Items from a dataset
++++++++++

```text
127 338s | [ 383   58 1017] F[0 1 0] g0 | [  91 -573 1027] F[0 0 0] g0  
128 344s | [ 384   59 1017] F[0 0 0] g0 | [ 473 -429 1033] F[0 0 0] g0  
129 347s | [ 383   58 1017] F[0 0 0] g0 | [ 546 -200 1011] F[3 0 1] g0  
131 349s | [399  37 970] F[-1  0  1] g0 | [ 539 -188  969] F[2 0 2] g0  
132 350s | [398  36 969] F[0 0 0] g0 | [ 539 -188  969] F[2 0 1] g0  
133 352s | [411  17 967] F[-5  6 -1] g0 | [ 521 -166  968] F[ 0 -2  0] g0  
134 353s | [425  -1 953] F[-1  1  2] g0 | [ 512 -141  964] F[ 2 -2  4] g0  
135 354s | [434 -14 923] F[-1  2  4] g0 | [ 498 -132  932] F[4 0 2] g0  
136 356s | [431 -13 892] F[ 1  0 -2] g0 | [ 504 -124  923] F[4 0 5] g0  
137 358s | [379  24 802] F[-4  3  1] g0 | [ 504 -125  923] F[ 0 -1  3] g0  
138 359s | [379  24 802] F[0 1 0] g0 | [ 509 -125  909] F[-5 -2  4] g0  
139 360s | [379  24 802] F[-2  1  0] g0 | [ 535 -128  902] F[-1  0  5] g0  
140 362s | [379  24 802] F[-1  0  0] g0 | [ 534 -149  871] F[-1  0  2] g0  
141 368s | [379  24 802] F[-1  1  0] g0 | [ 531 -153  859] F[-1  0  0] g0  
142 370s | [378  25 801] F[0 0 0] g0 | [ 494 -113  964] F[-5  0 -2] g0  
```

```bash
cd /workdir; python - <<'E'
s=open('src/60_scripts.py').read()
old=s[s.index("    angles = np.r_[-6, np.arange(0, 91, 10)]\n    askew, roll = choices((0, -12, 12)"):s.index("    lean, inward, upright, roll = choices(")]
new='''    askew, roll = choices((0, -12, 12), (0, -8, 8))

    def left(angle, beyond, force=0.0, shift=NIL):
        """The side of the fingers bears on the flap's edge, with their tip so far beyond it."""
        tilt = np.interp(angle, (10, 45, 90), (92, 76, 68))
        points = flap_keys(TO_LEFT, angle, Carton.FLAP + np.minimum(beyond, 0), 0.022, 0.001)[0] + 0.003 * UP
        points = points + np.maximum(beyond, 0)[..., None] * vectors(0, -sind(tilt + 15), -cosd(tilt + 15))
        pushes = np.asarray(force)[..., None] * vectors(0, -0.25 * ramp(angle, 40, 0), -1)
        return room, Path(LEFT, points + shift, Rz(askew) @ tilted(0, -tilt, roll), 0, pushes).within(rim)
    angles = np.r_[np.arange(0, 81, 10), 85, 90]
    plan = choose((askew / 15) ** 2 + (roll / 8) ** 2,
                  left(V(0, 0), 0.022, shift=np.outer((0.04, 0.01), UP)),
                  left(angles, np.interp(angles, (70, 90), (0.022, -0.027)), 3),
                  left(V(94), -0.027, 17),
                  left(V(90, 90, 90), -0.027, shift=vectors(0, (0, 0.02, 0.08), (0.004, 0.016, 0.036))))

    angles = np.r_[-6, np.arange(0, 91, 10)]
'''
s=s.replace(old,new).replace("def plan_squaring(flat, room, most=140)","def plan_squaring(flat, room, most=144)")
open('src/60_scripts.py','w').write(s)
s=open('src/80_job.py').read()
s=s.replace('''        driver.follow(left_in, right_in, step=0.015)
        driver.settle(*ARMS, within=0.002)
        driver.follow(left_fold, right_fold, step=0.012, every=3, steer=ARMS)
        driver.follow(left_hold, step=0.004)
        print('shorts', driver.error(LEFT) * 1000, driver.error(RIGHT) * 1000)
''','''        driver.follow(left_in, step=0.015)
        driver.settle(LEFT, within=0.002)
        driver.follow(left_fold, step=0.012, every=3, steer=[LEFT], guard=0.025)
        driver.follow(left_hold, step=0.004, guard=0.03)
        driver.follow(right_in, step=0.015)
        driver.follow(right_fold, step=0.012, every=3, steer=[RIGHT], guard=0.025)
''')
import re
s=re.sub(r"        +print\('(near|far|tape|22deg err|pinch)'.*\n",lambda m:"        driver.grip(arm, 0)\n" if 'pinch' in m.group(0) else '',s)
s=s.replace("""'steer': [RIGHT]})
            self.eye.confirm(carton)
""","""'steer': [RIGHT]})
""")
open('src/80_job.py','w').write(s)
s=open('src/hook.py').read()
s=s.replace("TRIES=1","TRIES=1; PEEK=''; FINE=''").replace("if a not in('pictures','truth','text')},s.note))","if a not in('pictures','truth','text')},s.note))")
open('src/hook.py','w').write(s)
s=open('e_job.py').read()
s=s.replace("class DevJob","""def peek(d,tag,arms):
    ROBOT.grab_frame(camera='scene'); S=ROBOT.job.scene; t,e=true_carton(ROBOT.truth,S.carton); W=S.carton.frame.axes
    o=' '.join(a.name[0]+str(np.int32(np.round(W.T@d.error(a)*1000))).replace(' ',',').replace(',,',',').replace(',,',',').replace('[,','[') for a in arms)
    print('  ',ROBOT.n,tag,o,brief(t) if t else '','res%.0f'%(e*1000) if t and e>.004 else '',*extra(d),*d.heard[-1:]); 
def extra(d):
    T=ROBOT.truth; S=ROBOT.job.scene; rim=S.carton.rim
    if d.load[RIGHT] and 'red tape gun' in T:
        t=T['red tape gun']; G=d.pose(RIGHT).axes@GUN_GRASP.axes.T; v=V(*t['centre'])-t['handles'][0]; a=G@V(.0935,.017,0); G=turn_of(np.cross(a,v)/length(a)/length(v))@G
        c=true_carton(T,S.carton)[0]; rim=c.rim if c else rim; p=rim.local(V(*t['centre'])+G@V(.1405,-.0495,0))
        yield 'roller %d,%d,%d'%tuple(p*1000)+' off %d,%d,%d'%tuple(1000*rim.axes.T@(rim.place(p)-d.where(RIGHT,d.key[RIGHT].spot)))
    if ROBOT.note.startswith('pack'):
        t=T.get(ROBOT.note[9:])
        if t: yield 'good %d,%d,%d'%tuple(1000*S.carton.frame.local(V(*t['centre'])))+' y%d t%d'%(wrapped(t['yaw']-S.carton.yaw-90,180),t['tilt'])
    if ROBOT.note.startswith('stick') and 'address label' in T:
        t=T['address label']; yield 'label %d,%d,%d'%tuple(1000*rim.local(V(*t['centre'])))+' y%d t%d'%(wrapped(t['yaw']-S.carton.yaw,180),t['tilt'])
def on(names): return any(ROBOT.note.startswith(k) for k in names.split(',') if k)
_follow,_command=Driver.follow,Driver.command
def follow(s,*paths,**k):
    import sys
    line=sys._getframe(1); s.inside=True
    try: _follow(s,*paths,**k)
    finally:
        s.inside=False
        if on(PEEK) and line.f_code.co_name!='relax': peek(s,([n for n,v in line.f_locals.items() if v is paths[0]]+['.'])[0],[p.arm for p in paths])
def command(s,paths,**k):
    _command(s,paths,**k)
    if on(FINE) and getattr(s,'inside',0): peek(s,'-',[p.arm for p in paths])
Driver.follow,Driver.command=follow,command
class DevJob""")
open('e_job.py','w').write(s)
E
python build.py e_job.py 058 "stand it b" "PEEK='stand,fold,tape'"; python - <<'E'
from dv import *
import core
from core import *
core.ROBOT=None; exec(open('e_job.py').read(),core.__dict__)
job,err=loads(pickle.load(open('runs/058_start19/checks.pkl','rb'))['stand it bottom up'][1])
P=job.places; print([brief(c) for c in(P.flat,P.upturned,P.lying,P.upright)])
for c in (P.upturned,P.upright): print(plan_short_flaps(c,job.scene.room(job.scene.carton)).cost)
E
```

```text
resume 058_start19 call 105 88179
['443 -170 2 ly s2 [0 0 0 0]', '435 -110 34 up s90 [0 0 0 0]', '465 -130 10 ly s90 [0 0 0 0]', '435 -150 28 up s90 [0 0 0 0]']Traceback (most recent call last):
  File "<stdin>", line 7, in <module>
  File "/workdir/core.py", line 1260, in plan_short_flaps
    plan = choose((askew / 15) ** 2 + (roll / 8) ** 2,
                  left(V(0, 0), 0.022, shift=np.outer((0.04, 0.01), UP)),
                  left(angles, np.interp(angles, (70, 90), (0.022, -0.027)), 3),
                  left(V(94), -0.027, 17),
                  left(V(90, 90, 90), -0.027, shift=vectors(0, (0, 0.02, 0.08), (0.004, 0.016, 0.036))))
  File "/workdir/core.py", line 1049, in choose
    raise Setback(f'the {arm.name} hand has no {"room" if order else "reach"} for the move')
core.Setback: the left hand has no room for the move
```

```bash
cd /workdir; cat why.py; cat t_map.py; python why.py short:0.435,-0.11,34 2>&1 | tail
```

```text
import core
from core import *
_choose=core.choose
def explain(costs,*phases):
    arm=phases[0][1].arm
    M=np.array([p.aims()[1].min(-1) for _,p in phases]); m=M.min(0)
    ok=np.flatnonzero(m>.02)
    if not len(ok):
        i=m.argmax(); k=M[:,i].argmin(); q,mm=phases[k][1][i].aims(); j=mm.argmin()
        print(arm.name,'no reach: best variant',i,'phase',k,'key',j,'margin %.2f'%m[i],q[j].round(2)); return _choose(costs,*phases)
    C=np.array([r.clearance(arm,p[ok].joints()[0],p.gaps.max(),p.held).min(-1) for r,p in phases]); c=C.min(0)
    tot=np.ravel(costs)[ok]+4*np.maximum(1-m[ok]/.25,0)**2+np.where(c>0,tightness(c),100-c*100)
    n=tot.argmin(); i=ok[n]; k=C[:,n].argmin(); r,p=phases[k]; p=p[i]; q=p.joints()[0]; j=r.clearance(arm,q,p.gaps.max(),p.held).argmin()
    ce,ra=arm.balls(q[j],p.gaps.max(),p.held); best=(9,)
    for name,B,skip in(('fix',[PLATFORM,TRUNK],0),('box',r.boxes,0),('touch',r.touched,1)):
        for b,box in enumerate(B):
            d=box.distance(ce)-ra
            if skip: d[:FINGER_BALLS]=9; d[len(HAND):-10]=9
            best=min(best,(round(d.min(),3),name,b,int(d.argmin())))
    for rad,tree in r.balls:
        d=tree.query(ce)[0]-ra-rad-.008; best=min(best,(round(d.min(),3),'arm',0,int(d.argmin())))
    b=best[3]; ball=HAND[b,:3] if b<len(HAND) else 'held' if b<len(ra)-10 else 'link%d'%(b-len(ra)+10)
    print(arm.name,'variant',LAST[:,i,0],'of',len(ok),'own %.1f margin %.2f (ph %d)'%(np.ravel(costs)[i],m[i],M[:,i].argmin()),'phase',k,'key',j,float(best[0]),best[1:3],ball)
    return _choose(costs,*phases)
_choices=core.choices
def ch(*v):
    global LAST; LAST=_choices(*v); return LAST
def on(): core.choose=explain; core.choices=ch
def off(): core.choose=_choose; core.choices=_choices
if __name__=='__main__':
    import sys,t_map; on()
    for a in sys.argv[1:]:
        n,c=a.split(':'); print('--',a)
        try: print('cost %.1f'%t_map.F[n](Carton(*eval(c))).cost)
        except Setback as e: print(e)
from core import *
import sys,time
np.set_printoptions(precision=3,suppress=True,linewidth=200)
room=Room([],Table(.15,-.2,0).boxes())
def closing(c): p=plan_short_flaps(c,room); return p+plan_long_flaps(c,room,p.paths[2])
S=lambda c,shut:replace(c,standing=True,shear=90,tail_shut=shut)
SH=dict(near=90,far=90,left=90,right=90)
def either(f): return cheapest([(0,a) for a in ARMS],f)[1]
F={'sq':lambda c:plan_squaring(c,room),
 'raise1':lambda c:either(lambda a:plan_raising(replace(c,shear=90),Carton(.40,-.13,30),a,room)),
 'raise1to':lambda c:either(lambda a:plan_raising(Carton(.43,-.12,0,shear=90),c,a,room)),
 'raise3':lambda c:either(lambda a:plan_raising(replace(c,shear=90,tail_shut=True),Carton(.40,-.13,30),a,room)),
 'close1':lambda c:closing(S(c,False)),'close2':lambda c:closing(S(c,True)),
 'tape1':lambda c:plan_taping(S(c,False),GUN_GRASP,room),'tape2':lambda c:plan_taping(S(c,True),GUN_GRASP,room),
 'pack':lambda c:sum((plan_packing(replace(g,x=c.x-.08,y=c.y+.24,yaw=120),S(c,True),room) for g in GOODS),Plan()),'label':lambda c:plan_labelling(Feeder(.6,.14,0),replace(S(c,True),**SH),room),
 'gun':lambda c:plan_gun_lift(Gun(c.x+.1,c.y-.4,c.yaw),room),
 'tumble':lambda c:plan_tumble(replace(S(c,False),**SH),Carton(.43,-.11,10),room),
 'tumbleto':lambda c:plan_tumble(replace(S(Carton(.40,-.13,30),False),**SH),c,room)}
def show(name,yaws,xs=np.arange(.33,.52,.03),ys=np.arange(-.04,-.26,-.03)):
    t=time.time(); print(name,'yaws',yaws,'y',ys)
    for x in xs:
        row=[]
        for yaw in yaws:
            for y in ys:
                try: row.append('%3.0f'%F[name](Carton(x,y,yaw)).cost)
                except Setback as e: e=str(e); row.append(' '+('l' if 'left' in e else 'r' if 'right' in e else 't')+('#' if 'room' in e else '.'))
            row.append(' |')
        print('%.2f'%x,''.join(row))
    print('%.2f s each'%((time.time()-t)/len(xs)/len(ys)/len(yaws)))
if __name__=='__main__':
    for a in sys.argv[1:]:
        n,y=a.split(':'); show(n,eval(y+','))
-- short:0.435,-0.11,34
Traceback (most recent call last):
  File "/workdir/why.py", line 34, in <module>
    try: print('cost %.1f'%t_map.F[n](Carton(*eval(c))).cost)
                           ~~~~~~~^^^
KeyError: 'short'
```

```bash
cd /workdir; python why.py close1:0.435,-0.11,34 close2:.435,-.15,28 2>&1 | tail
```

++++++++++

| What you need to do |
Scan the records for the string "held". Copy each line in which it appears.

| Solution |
    C=np.array([r.clearance(arm,p[ok].joints()[0],p.gaps.max(),p.held).min(-1) for r,p in phases]); c=C.min(0)
    n=tot.argmin(); i=ok[n]; k=C[:,n].argmin(); r,p=phases[k]; p=p[i]; q=p.joints()[0]; j=r.clearance(arm,q,p.gaps.max(),p.held).argmin()
    ce,ra=arm.balls(q[j],p.gaps.max(),p.held); best=(9,)
    b=best[3]; ball=HAND[b,:3] if b<len(HAND) else 'held' if b<len(ra)-10 else 'link%d'%(b-len(ra)+10)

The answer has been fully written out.